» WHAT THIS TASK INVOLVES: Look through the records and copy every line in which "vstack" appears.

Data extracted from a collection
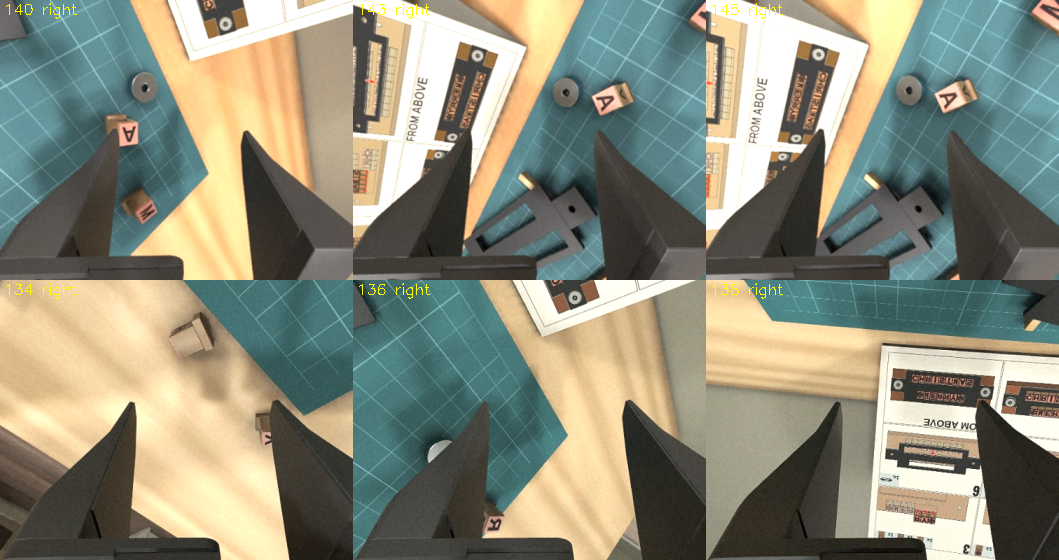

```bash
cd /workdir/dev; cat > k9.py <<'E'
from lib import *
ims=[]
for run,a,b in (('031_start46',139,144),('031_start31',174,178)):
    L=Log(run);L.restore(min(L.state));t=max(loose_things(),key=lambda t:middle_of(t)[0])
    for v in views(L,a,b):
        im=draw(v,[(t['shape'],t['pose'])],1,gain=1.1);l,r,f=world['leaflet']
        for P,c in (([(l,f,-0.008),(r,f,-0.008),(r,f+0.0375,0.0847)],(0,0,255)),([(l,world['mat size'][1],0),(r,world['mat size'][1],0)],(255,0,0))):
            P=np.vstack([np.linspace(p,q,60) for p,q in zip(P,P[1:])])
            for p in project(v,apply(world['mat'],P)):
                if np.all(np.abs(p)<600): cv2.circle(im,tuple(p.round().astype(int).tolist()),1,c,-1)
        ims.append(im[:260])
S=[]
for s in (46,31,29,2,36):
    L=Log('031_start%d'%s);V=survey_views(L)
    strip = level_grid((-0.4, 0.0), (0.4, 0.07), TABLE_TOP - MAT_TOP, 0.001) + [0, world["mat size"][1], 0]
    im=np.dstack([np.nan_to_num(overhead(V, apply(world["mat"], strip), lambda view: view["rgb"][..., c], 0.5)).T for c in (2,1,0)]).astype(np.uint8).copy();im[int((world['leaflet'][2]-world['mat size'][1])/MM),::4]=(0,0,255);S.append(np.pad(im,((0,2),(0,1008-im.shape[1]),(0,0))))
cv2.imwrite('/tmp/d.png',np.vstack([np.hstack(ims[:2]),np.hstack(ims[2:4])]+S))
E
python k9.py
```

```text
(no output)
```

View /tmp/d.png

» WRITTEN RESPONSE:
            P=np.vstack([np.linspace(p,q,60) for p,q in zip(P,P[1:])])
cv2.imwrite('/tmp/d.png',np.vstack([np.hstack(ims[:2]),np.hstack(ims[2:4])]+S))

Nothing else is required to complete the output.